Cinephiles often claim that increasingly sloppy writing led to audiences giving up on spoof movies, but the fact is that many of the more beloved examples of the genre contain some of the same issues as later films like A Haunted House – it’s just that we as an audience have (mostly) grown up and are now demanding more from our comedy. However, this isn’t the case everywhere, as – much like the Elves from Lord of the Rings – spoof movies never really died, they simply diminished.

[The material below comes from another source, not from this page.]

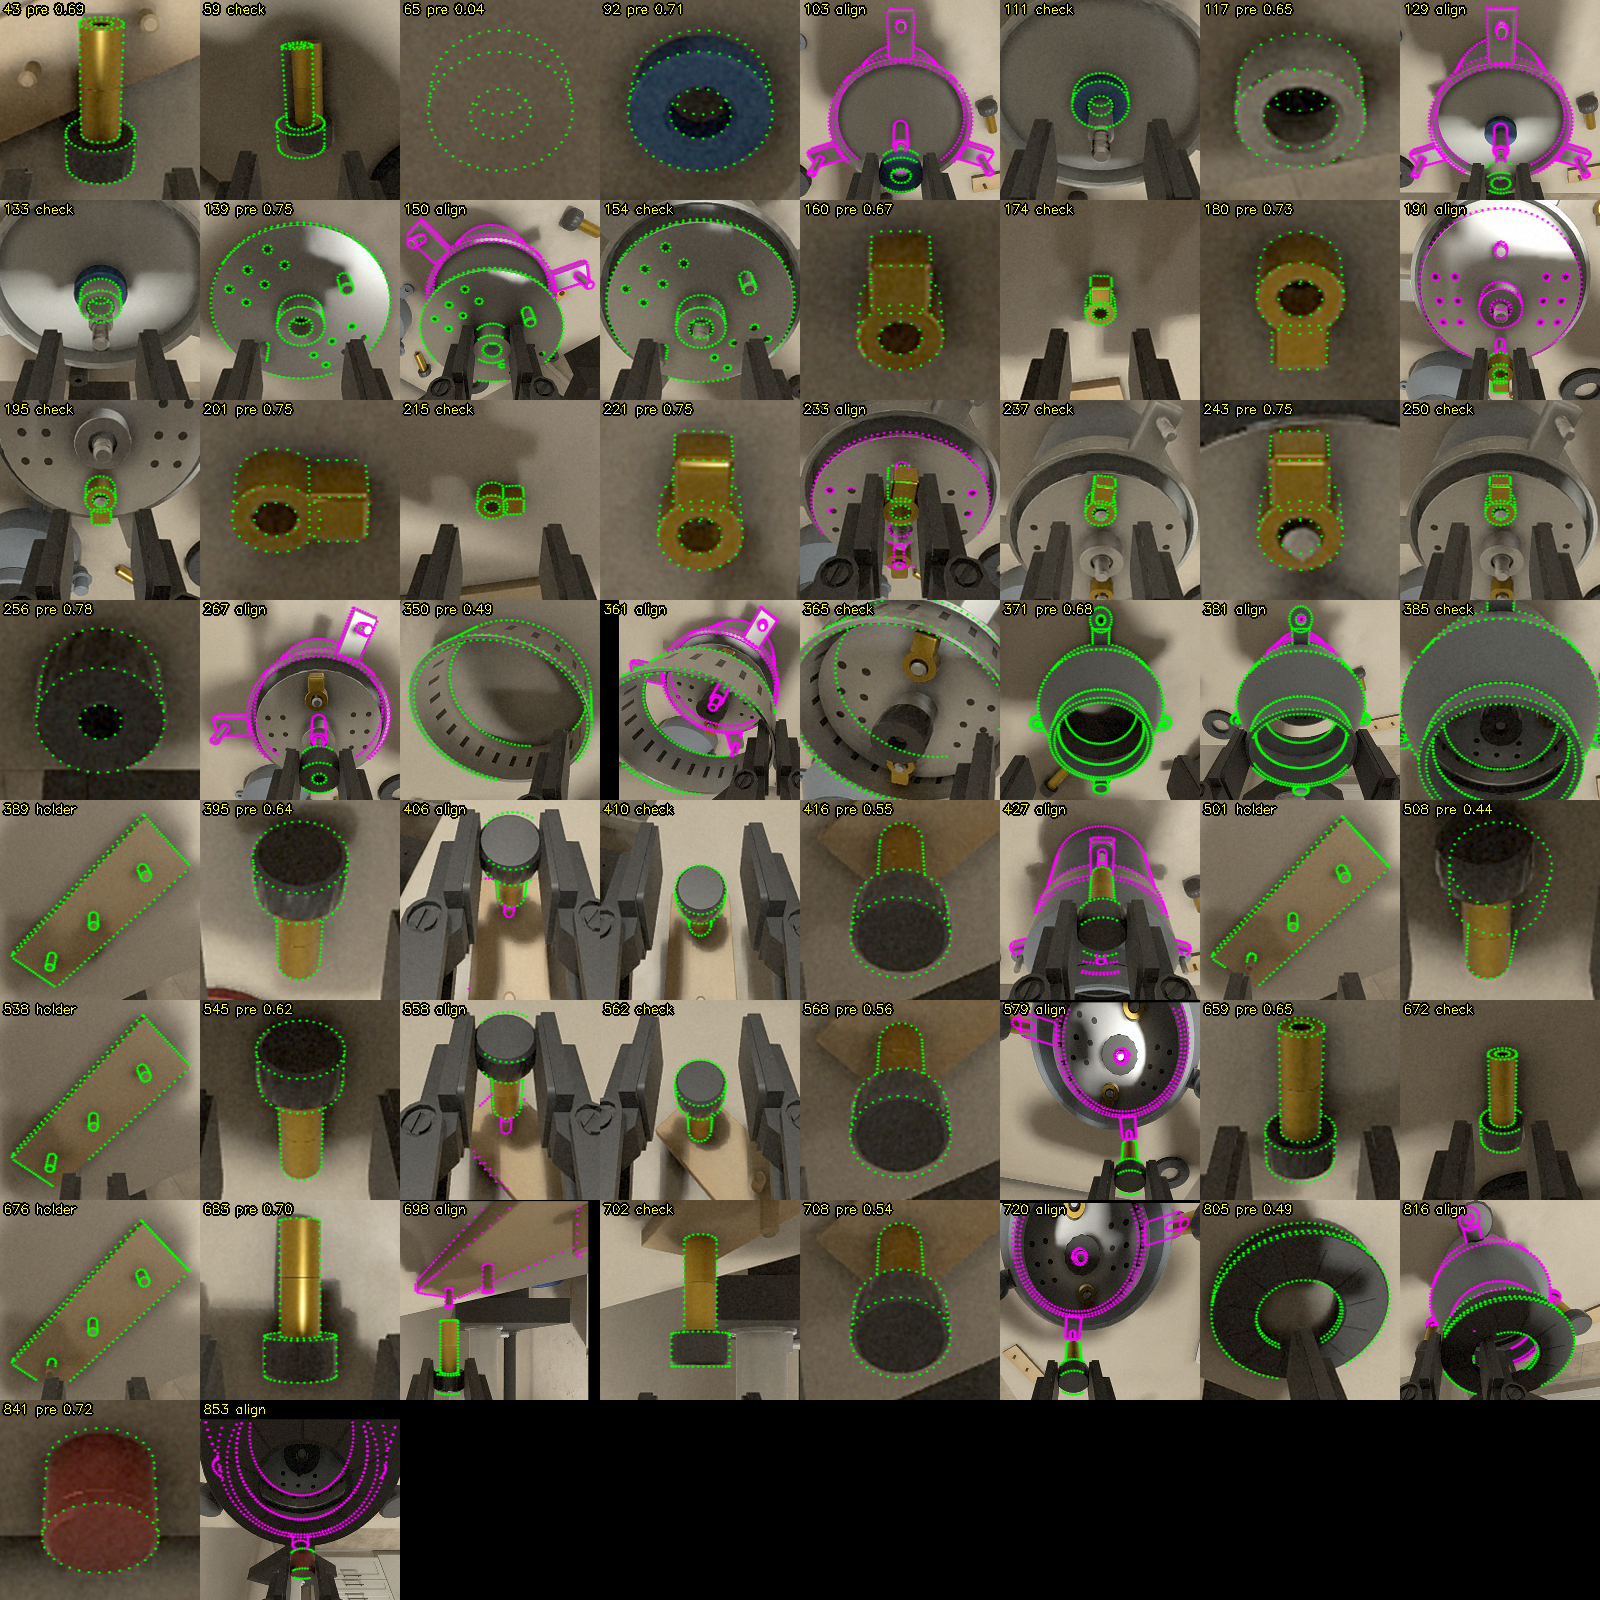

A Haunted House made so much money that they immediately started working on a second one that released the following year (to even worse reviews), and the same team would later collaborate once again on yet another spoof, 50 Shades of Black. This kind of film clearly still exists and still makes a lot of money (especially here in Brazil), they just don’t have the same cultural impact that they used to in a pre-social-media-humor world.

At the end of the day, A Haunted House is no comedic masterpiece, failing to live up to the laugh-out-loud thrills of films like Scary Movie 3, but it’s also not the trainwreck that most critics made it out to be back in 2013. Comedy is extremely subjective, and while the raunchy humor behind this flick definitely isn’t for everyone, I still think that this satirical romp is mostly harmless fun that might entertain Found Footage fans that don’t take themselves too seriously.